Saturday, February 8, 2014

Counting the votes: A hypothetical Tale




There is nothing mysterious about voting. We vote with our pocketbooks every time we buy something.

People who own businesses do surveys of their customers all the time. Getting the numbers right are important because business decisions and investments will be based on the assumptions that the numbers that the results are correct.

Imagine a restaurant chain that serves two deserts- cheese cake and apple pie on Friday nights. Because Friday nights are crowded, they don’t know which they make more money on. So, they decide to do a survey.


The central office could decide how the counting should be done and have all stores do it the same way. Each store should decide how to do it the way it wants. Some stores could count the receipts and other stores might buy computers and survey counting computer software

They could count the number of apple pies and also chocolate pies bought on Friday night from the sales slips

Get a computer whiz who works at the restaurant to write at the bar to write a program
Get some clerks in their down time to make sure the results of the computer are the same as the results of counting the slips

-Between these two extremes there are different option
-Train people to ave check each of the steps of the computer program and
   • make sure the deserts are copied correctly
   • make sure none of them are missed
   • none of them are coped twice
- Decide what to do about biases like the restaurant gives chocolate cake for birthdays, chocolate cakes are more often shared, most waiters like chocolate cakes a lot better.

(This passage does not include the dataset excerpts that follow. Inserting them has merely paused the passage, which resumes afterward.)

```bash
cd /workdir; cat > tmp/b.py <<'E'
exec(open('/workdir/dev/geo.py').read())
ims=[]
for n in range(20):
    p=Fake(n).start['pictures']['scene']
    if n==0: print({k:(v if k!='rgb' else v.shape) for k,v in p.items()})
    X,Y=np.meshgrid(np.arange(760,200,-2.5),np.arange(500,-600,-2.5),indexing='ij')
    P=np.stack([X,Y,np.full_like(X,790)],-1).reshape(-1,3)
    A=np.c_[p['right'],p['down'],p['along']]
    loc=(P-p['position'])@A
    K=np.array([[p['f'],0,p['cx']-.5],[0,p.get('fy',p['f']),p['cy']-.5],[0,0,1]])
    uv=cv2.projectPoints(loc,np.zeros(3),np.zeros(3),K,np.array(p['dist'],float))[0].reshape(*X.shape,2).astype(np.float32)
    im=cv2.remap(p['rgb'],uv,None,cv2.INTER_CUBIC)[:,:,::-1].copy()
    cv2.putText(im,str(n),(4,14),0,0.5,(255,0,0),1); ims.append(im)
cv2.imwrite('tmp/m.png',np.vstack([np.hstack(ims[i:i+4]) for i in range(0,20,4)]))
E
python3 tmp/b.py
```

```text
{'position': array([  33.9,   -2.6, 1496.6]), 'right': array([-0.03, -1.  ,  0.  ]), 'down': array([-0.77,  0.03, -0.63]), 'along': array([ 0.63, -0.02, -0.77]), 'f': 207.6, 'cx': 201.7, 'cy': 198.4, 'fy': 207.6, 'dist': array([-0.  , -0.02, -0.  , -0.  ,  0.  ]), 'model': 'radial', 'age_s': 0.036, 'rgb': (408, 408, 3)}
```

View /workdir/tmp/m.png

A committee of representatives from each store is tasked with recommending what method should be used. To make sure that they covered everything they examined machines and software that has been built for polling and surveys. They learn that prices vary widely, that you can buy just software and hardware (computers). The biggest companies do not let you see the programs they wrote. 
“ How do we test them to make sure they work for what we are doing?”
“ We have experts that are trained to do that, so you don’t need to worry about that. That’s the beauty of our solution. We do it all”
“ How would we know if you made a mistake”?
“ We don’t make mistakes”

The company lawyer has a few words to say.
"Business relationships are of course based on trust, gentlemen and trust is earned. We would , of course be prepared to sign a nondisclosure agreement and consider your system despite its high cost, and then if it worked, which I assume it would, endorse your product. Can we get past this and move further."
  "I’m afraid that’s out of the question".

  A puzzled look crosses the lawyers face. In all my years dealing vendors. I have never been asked to spend millions of dollars on a product that I know nothing about. Who are your usual clients? the government?